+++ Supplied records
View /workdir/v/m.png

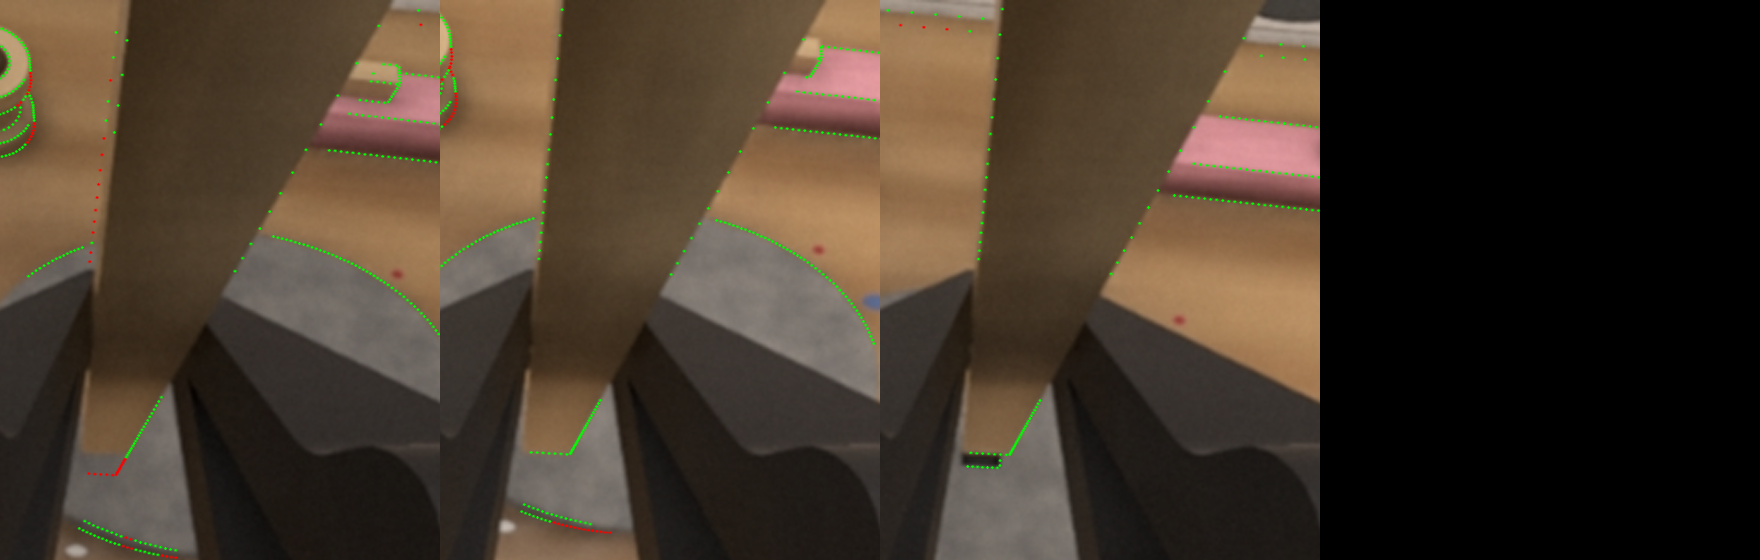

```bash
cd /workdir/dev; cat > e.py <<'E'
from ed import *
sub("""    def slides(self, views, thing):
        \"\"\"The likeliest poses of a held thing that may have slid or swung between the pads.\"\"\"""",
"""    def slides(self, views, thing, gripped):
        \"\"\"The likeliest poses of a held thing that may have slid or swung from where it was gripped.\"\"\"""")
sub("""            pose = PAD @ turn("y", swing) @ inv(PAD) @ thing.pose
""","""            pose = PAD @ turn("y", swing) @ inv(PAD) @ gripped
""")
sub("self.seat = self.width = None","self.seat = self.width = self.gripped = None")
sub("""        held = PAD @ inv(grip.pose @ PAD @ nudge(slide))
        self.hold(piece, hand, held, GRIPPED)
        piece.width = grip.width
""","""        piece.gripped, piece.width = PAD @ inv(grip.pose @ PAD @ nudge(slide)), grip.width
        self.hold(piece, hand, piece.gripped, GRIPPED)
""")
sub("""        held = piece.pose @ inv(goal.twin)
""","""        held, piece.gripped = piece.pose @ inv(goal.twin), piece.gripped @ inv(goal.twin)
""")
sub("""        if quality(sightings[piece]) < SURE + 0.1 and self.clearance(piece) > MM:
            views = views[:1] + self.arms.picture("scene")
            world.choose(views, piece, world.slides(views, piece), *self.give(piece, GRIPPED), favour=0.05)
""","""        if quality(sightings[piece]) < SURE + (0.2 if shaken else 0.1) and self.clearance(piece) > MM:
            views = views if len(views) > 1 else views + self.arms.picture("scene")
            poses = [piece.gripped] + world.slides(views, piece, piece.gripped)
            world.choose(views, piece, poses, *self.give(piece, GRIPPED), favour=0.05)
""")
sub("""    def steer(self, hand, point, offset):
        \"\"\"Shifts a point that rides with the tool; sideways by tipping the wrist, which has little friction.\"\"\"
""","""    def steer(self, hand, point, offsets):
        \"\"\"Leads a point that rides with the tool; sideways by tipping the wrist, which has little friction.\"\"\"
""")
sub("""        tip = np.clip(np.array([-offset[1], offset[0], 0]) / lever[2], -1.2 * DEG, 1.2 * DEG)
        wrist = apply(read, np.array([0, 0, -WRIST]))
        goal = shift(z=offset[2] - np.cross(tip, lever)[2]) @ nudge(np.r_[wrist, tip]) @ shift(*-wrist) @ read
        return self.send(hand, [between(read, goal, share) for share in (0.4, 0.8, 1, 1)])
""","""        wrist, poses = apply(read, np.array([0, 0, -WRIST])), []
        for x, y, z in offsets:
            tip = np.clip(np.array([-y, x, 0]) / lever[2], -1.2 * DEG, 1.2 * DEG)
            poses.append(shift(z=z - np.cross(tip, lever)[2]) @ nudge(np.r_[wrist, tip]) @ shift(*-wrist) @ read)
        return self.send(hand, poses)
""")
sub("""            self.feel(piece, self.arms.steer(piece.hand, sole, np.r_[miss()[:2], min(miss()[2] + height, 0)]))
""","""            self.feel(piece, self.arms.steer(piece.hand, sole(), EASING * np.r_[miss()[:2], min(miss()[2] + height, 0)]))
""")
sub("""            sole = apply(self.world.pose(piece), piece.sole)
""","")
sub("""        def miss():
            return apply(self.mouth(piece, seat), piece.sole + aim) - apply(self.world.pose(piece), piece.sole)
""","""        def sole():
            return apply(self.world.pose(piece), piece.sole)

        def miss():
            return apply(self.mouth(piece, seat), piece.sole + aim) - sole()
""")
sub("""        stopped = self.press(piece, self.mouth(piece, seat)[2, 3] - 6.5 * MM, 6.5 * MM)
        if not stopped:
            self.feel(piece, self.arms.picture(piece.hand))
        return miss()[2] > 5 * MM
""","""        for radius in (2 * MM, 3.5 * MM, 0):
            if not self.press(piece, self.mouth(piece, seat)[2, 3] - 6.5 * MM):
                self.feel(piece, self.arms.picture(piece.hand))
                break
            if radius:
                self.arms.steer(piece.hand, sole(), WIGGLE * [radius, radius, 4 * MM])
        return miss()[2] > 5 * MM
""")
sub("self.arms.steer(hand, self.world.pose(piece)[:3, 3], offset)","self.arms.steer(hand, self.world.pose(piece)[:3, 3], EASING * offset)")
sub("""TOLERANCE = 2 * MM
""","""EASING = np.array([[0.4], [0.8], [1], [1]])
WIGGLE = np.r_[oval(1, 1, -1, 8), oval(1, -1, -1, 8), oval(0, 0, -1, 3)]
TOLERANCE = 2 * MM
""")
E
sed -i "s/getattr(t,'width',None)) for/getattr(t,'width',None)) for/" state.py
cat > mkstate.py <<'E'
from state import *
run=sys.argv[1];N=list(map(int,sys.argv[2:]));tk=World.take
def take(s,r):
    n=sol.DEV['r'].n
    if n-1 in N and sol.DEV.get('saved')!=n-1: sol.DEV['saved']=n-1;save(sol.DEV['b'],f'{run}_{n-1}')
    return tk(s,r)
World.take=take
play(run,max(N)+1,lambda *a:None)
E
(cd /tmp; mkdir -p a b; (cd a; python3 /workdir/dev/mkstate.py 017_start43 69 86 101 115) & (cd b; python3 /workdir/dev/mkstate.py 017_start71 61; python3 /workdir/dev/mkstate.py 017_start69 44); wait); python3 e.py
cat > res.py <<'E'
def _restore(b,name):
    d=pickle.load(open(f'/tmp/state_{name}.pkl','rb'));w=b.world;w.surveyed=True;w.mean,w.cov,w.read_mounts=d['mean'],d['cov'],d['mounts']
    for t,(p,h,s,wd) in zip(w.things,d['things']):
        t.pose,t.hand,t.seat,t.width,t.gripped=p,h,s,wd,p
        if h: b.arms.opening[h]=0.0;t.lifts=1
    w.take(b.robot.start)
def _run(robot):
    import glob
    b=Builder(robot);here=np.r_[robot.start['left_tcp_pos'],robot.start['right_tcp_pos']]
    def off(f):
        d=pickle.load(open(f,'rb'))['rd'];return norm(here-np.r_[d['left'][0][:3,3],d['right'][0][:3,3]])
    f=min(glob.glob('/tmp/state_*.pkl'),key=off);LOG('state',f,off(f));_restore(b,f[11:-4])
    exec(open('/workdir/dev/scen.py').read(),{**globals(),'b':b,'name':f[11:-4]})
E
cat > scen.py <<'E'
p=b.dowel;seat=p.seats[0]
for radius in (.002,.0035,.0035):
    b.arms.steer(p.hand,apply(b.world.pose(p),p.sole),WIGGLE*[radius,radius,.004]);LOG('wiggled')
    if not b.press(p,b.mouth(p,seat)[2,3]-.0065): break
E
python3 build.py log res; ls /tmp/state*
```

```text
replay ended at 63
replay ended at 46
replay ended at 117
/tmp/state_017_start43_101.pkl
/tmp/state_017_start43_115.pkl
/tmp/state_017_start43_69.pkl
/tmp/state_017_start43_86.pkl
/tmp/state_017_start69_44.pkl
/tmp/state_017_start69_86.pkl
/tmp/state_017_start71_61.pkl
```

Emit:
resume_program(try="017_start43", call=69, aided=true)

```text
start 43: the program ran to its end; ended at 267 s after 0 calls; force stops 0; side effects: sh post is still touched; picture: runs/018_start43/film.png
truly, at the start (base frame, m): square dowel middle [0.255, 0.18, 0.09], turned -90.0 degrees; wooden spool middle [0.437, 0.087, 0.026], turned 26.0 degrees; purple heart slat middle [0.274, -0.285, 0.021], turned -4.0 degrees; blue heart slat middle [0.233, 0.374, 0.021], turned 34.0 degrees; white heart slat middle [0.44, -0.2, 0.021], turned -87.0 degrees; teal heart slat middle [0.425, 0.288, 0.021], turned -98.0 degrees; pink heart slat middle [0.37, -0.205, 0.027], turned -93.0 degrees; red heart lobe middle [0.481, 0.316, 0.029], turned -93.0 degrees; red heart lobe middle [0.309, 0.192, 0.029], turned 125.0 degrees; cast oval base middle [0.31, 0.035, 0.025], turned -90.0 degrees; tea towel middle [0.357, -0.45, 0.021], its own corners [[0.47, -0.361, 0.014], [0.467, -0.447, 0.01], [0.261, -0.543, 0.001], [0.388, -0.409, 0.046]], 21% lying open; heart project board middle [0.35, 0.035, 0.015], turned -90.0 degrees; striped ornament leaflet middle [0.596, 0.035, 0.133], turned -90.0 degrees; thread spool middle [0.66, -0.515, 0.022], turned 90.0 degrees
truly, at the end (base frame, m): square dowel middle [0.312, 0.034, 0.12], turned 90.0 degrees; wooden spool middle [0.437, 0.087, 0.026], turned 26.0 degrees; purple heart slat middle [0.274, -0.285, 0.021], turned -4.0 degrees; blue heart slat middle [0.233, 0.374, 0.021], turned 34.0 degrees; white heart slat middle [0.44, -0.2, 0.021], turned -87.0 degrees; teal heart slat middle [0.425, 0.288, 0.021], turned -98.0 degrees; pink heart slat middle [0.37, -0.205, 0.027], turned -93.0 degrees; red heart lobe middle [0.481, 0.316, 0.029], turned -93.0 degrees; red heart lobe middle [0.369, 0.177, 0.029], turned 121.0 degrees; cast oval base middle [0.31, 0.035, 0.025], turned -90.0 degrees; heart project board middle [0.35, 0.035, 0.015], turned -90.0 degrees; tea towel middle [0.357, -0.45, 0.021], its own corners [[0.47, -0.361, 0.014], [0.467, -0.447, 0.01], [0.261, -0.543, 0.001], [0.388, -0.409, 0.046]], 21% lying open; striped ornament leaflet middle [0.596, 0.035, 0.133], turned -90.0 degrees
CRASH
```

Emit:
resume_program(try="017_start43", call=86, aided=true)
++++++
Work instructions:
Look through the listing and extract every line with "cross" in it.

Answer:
        goal = shift(z=offset[2] - np.cross(tip, lever)[2]) @ nudge(np.r_[wrist, tip]) @ shift(*-wrist) @ read
            poses.append(shift(z=z - np.cross(tip, lever)[2]) @ nudge(np.r_[wrist, tip]) @ shift(*-wrist) @ read)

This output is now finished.